Dalam pokok permohonan, mereka mempersoalkan definisi terorisme yang tertuang dalam Pasal 1 angka 2 Undang-Undang Terorisme. Mereka keberatan karena pasal yang disebutkan itu menciptakan kesan Islam menyetujui terorisme.

Yang mereka gugat adalah kalimat dalam beleid yang berbunyi, “dengan motif ideologi, politik, atau gangguan keamanan”. “Stigma yang muncul di masyarakat pun membuat citra agama Islam menjadi tidak baik karena terpidana kasus terorisme menggunakan atribut atau simbol umat Islam,” ungkap Faisal.

Memang, faktanya, lanjut Faisal, sejumlah aksi terorisme yang terjadi Indonesia memang dilakukan oleh seseorang atau kelompok yang beridentitas agama Islam. Namun, menurut pandangan dia, gerakan yang dilakukan itu tak mewakili umat Islam yang sesungguhnya.

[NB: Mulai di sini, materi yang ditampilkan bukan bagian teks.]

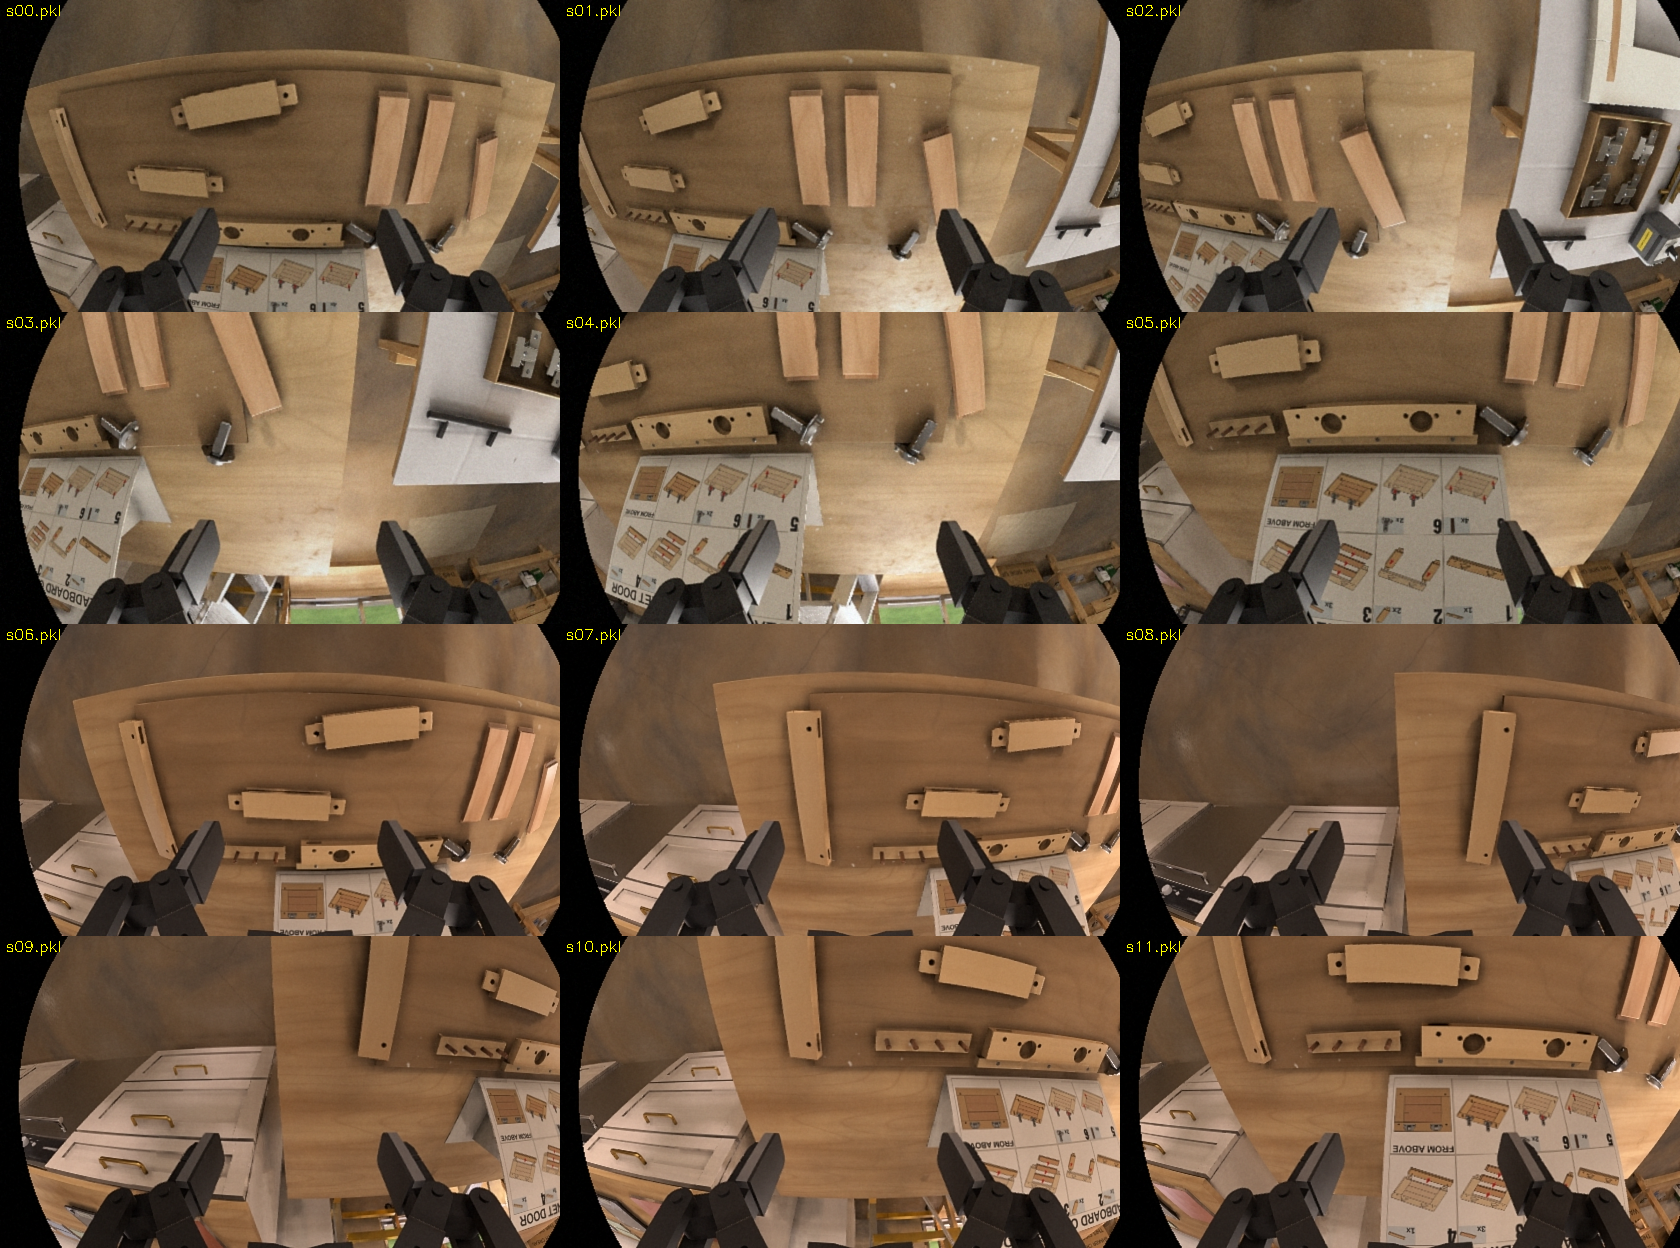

Para pelaku tindak pidana terorisme ini, ungkap Faisal lagi, merupakan kaum Khawarij atau golongan dari tubuh umat Islam yang mengafirkan pelaku dosa besar dan keluar dari pemerintahan yang sah. Kaum Khawarij sangat jauh dari ajaran Islam dan jauh dari memahami ayat-ayat Alquran.

“Kaum khawarij sering mendalilkan Alquran tanpa bekal ilmu dan pemahaman yang benar. Mereka sering meletakkan ayat bukan pada tempatnya dan mudah mengafirkan di luar kelompok, bahkan sesama umat Islam,” tutur Faisal.

Motif seseorang melakukan tindakan terorisme, lanjutnya, tidak bisa dibatasi hanya pada motif yang disebutkan dalam undang-undang tersebut. Karena, motif seseorang melakukan tindakan terorisme beragam, sehingga definisi yang disebutkan dalam beleid itu justru mempersempit pemberantasan terorisme.

Dicontohkan Faisal, tindak pidana terorisme di Mal Alam Sutera, Tangerang-Banten, yang dilakukan Leopard Wisnu Kumala pada 2015 silam. Motif Wisnu ketika itu ternyata adalah mendapatkan sejumlah uang dalam bentuk mata uang digital Bitcoin. “Itu adalah salah satu contoh motif seseorang melakukan terorisme yang tidak disebutkan dalam undang-undang, yaitu motif ekonomi,” ujar Faisal.

Ia pun meminta majelis hakim mengabulkan gugatan dengan menyatakan frasa yang dipermasalahkannya bertentangan dengan UUD 1945 dan tidak punya kekuatan hukum mengikat. Namun, permohonan itu kemudian diperbaiki kembali oleh kedua mahasiswa tersebut.